Nicaragua’s seizure of the Jesuit-run Central American University in Managua on Aug. 16 was only the latest episode in the government’s five-year campaign to silence the Catholic Church.
Described by President Daniel Ortega’s regime as a “center of terrorism” for having attempted to shield student protesters during widespread anti-government demonstrations in 2018, the university has had its buildings, bank accounts and even its furniture seized. If past practice is any guide, it will soon be either shuttered or run by the state, with faculty and curriculums censored by the Sandinista government.
Since 2018, Catholic priests and laity critical of the government have been harassed, exiled, imprisoned, tortured and murdered. The regime has shut down more than 700 nonprofits and nongovernmental agencies, including the Catholic charity Caritas and the Red Cross.
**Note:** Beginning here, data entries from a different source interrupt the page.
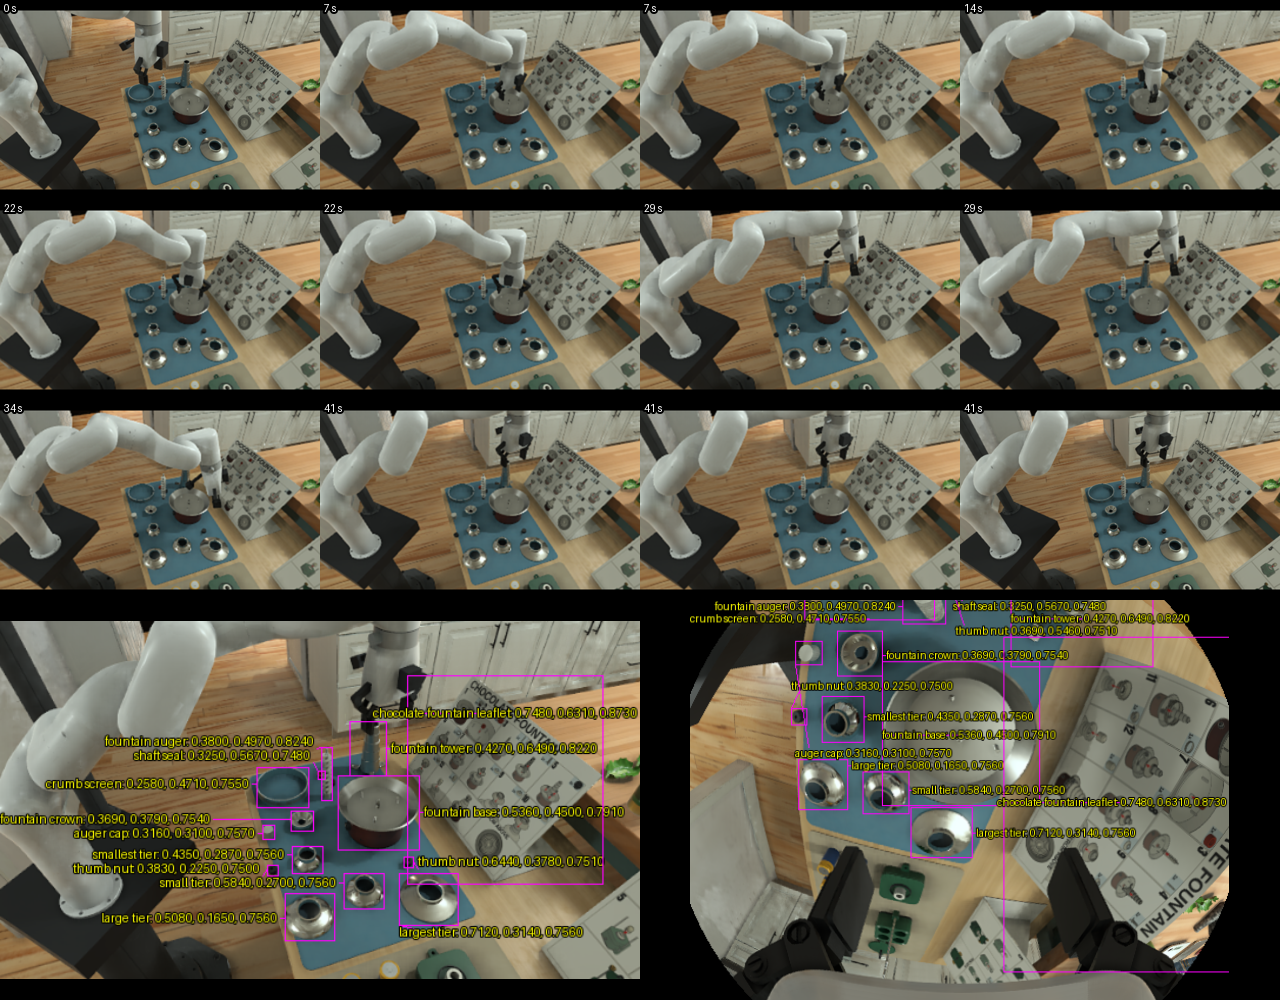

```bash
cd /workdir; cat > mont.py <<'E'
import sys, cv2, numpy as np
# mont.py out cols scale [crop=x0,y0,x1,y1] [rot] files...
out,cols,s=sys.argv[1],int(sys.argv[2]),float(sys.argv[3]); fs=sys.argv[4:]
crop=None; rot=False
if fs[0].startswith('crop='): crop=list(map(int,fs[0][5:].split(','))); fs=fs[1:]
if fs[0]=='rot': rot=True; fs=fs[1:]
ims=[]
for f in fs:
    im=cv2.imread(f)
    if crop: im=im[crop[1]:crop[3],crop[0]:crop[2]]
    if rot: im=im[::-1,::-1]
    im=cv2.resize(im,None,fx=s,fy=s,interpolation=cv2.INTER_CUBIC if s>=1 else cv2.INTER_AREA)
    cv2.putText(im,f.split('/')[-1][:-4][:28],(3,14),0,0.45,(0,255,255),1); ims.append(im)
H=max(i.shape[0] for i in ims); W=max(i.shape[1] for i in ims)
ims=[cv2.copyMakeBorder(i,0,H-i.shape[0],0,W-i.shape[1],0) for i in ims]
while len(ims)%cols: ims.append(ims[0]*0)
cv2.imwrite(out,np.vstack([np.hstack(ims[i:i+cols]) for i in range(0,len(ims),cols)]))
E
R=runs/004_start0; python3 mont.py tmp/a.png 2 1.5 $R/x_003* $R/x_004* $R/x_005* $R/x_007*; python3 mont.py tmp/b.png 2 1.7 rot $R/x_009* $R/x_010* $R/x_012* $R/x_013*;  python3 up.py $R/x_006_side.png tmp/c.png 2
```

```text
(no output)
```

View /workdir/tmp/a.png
This year, the government prohibited more than 1,000 Catholic processions during Lent and Easter. Priests were barred from anointing the sick, conducting baptisms and celebrating Mass. Even saying the rosary is now considered a subversive act in Nicaragua.
In February, Bishop Rolando Alvarez was arrested and sentenced to 26 years in prison for “anti-government activities” after he criticized the regime’s closure of Catholic radio and television stations. The religious order of nuns founded by Mother Teresa has been expelled from the country.
Prior to the seizure of Central American University, the government took control of two other Catholic universities — Universidad Juan Pablo II and Universidad Cristiana Autónoma de Nicaragua — and rescinded the accreditation of La Purísima Catholic Seminary in Managua. In all, over the past several years, the government has taken over 13 universities for being critical of the regime.
Some reprisals can be petty. Father Rafael Aragón, a Spanish Dominican friar who had lived in Nicaragua for 40 years, was barred from reentering the country after a 2022 trip abroad. This month, two popular pastors returning from Pope Francis’s World Youth Day in Lisbon were also denied reentry. And, in July, Ortega’s socialist regime cut off pensions to elderly Catholic priests.
In the most recent edition of her series of reports on the Catholic Church in Nicaragua, exiled civil rights lawyer and researcher Martha Patricia Molina documented 529 attacks over the past five years — 90 so far this year. Why? “Because the Catholic Church is the last [independent] bastion left in Nicaragua”, Molina said in a recent interview. The regime, she said, “took the media, the institutions, the political parties and the NGOs. So the only space left is the Church”. She said the government “intends to eradicate the Church completely, so that the prophetic voice of the gospel is not heard by the Nicaraguan people”.
No wonder the pope, who normally refrains from caustic characterizations, said of Ortega: “I have no other choice but to think that the person in power is mentally unbalanced”. In a March interview with an Argentine publication, Francis accused the Ortega regime of melding Leninism and Hitlerian fascism. It is a “crass dictatorship”, he said.
The State Department describes conditions in Nicaragua as “an ongoing sociopolitical crisis [that] began in April 2018 when regime-controlled police violently crushed a peaceful student protest”. Since those crackdowns, the government has gone on to kill at least 325 people, imprison hundreds, injure thousands and exile more than 100,000.
In response, the United States imposed economic sanctions. Five hundred of the regime’s officials, including Ortega and his wife, Vice President Rosario Murillo, have been declared persona non grata. But the repressions continue.
Ortega’s attempt to extinguish Catholicism in Nicaragua merits world condemnation on a much larger, and louder, scale. As the president of a Catholic university, I am especially eager to rally university leaders in opposition to this persecution. But leaders from all walks of life should be condemning Ortega in the harshest terms. His regime should be isolated as an international pariah for trying to “disappear” Catholicism, freedom of worship and free speech.
The Rev. John I. Jenkins is president of the University of Notre Dame.